I’m going to try to keep this one simple. Like my book, this post won’t save the world or its people, so I apologize. Still, there is a path to that from here.
When people think about what garnered attention on ESG from the corporate world, many point to Larry Fink’s annual letter to CEOs. Starting around 2015, Fink called out sustainability and stakeholder ideas. From here, financial products grew across ESG, Socially Responsible, and Impact Investing. By the time the idea hit corporates, confusion reigned.
DEI is similar. If your company hadn’t focused on Diversity, Equity, and Inclusion by the time of COVID and George Floyd’s murder, whatever resulting programs your company stood up were likely trying to solve systemic issues instead of material ones.
Another way to think about this is the famous (often misattributed) axiom: “If you judge a fish by its ability to climb a tree, it will live its whole life believing that it is stupid.” Similarly, if a company tries to deal with systemic issues alone or without considering its company context, it will fail.
Even if you are one of the world’s most influential companies, directly addressing the issue doesn’t often work. The company will wind down these ineffective programs in a few years, potentially damaging even limited progress.
In ESG Mindset, I argue that the rise of ESG and DEI are on parallel journeys, gaining attention from 2020 on, being attacked, and now not being discussed (or greenhushing). As a result, a company’s ESG and DEI efforts have now become Schrodinger’s cat. You can only tell what’s going on by opening the box and poking around a bit. Is that even a cat in there? I mean, what is that?
Now, pair these nebulous acronyms that people are no longer openly discussing with a political perspective and surface understanding, and you have a convenient and frail strawman to drive news cycles and litigation.
So, it is no surprise that a recent Washington Post headline declares, “DEI is getting a new name.
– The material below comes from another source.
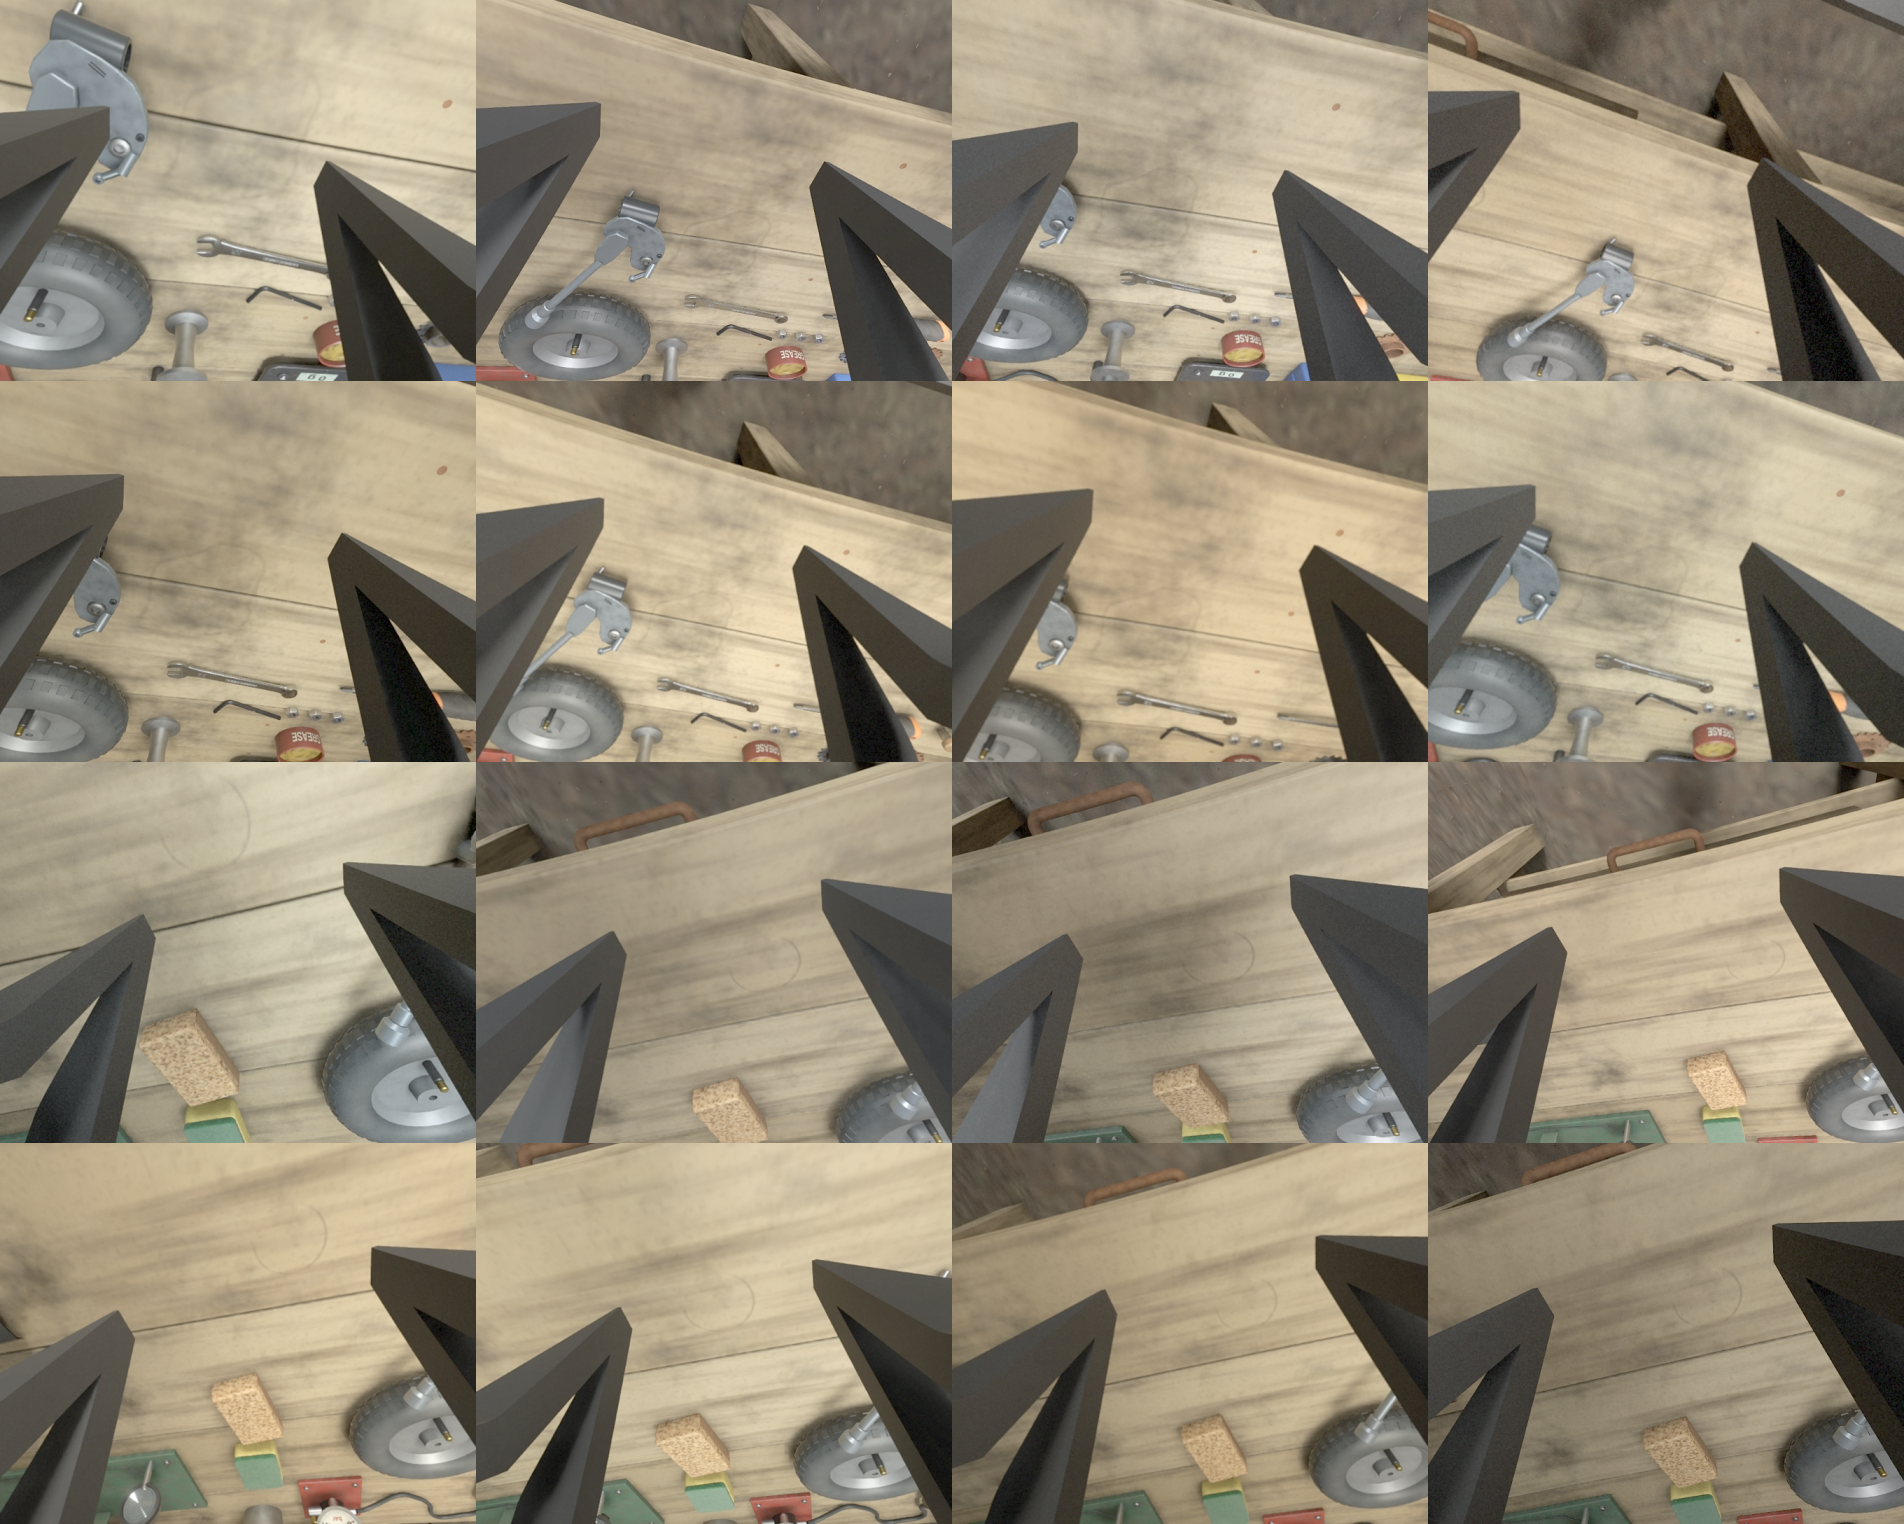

Can it dump the political baggage?”
This appears to be the next stage of greenhushing: Let’s not stop talking about things because stakeholders do care, but let’s call it something else.
Is a new name the answer, or do companies need to approach DEI with an ESG mindset?
In the WP article, Johnny C. Taylor Jr., chief executive of the Society for Human Resource Management, flips the acronym around to IED to focus on Inclusion first. At first glance, this isn’t too bad of an idea. After all, had Bud Light led with a little more Inclusion at the intersection of its core stakeholders, it might’ve staved off a vicious political backlash. Yes, including its stakeholders and their perspective is ESG.
Still, a name change feels like a shell game, shuffling around the items while pivoting a narrative to last long enough through the next wave of criticism. If you have to shuffle the letters around to get leadership attention or avoid an attack, you are only skimming the surface of these topics, and you’ll be back at the game table again in a few months.
I’ve attended several conferences with leaders speaking on their efforts, one of which appears in my book. In listening to those who have stood up successful DEI programs, it is clear that one thing made the programs last with defensibility.
To have a successful DEI program, one must understand the material issues of these topics through the company’s intersection, not through crises.
After all, how could your company address systemic issues if you don’t understand your company’s intersection with them?
Listening to diverse voices is a good place to start.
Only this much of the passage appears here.